From inside the room came a high-pitched, wailing wheeze, snapping Hestillion out of her comfortable trance. Her fingers tightened around the clean linens she held in one hand as she listened for what came next. A wheeze, growing tighter and tighter as the lungs struggled to gather air, a few heartbeats of nothing – was it over? Was this the end? – and then the explosive rattle, a coarse tearing that made her wince. It was impossible to hear it without imagining soft tissues tearing deep inside, and the splatter of blood on sheets. Another whistling wheeze, another pause, and the thick avalanche that followed.

‘Hold on,’ she murmured, leaning on the door to open it. She wasn’t sure if she was talking to herself or Moureni.

The room inside was dark save for the hazy rectangle of grey light that was the window. She could make out the great four-poster bed and a stormy sea of white sheets; the shape in the middle was a range of narrow mountains, twisted and treacherous. The air smelled of blood and dust, but then Hestillion was almost certain that Ebora had smelled of nothing else for the last hundred years.

‘Good morning, Lord Moureni,’ she said, gliding into the room and setting the linens on the corner of the bed, as if she were a maid and this were her job. ‘How are we feeling today?’
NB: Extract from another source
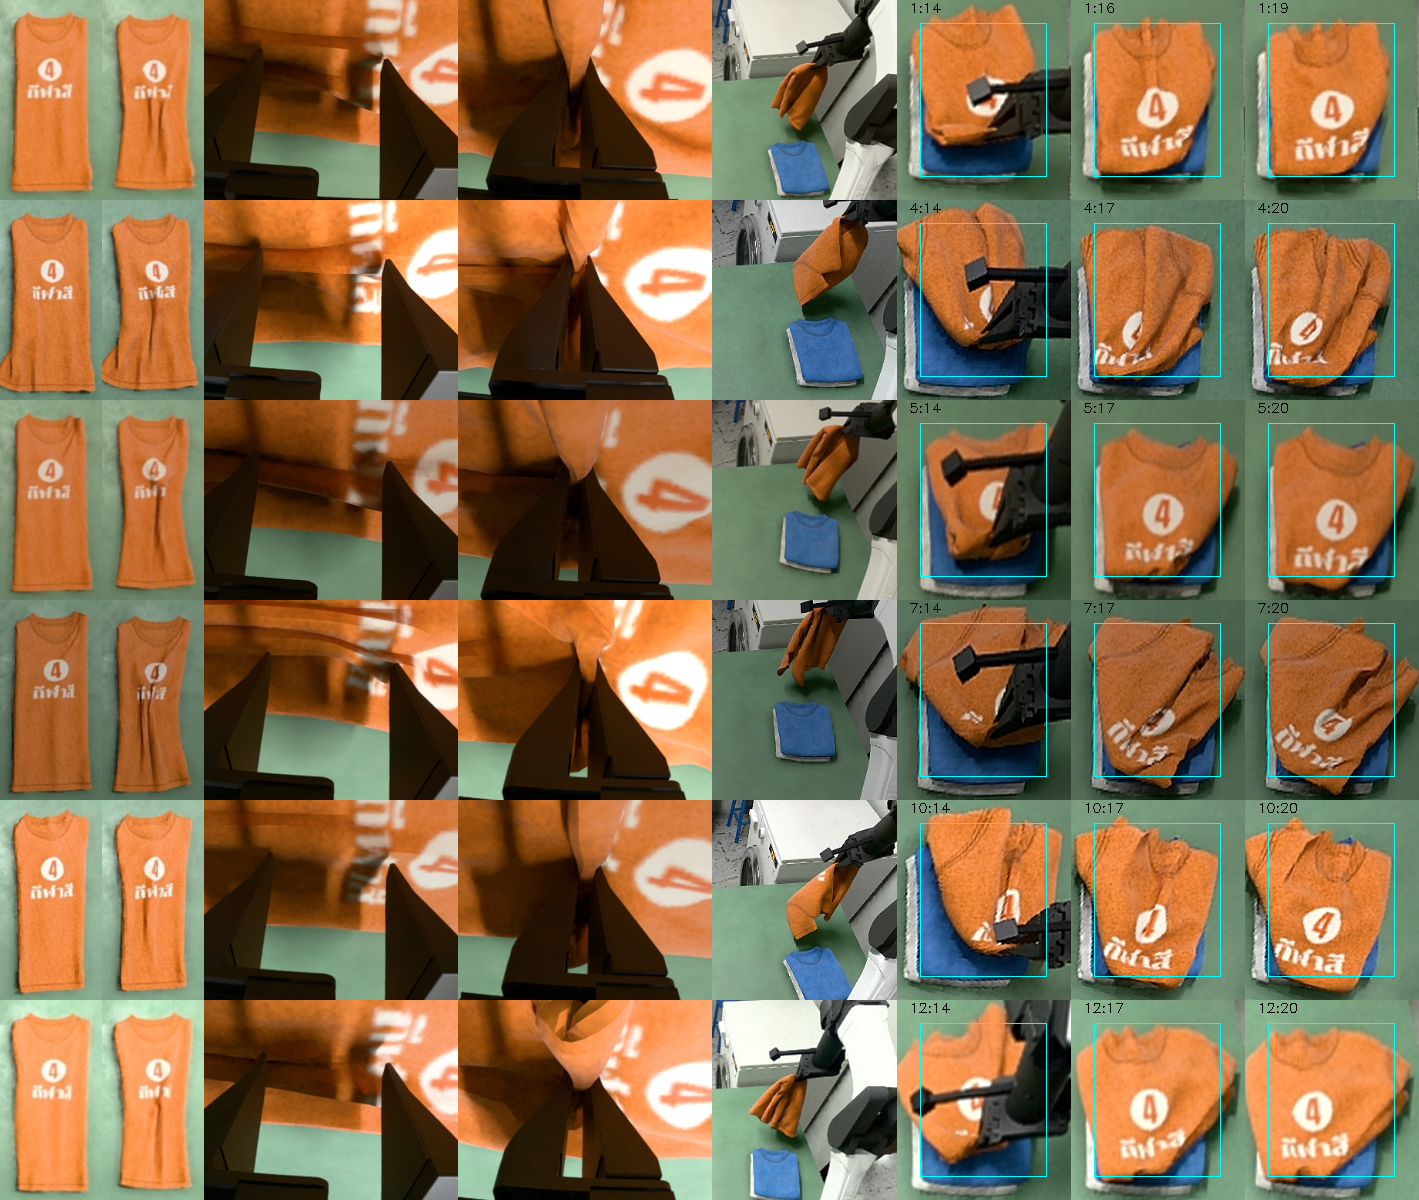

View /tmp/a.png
Moureni answered with another rattling cough, one so severe that he went rigid under the sheets, his body caught in the violence of the spasm. Hestillion went to the window and pulled the sashes back as far as they would go. It barely made a difference.

‘Girl,’ croaked the figure in the bed. ‘How do you think I am?’

‘Do not call me that. I am no child, and I have a name.’

Moureni went back to coughing. As she turned back to the bed, Hestillion saw a dark patch spreading on the sheet near the head of the bed. It was not the clear fluid that Eborans bled from a superficial wound, but the deep oily black blood they shed when death was near. By now, Lord Moureni would be leaking this black blood from cracks in his skin all over his body. It was near impossible to get out of white sheets.

‘Good thing I brought fresh linen for you, isn’t it?’

There was a candelabra on the small chest of drawers by the bed stuffed with fat white candles, half burned down to nothing, so she lit them quickly with the matches in her pocket. The warm yellow light that spread across the pillow was the brightest thing Hestillion had seen in months. Unfortunately, it also revealed the ravaged face of Lord Moureni, and that was less heartening.

He had once been a handsome man. The evidence of that was on the walls of this, his much-reduced suite in Ygseril’s palace; enormous oil paintings of a striking man with broad shoulders, tightly curled dark hair and shining bronze skin, his clothes always a military uniform of some sort, and the setting often the top of some windswept hill, looking off across some newly conquered territory. The skies in these paintings were almost always stormy, as though Ebora’s sprawling empire were itself an oncoming conflagration – or perhaps the artist had just liked painting clouds.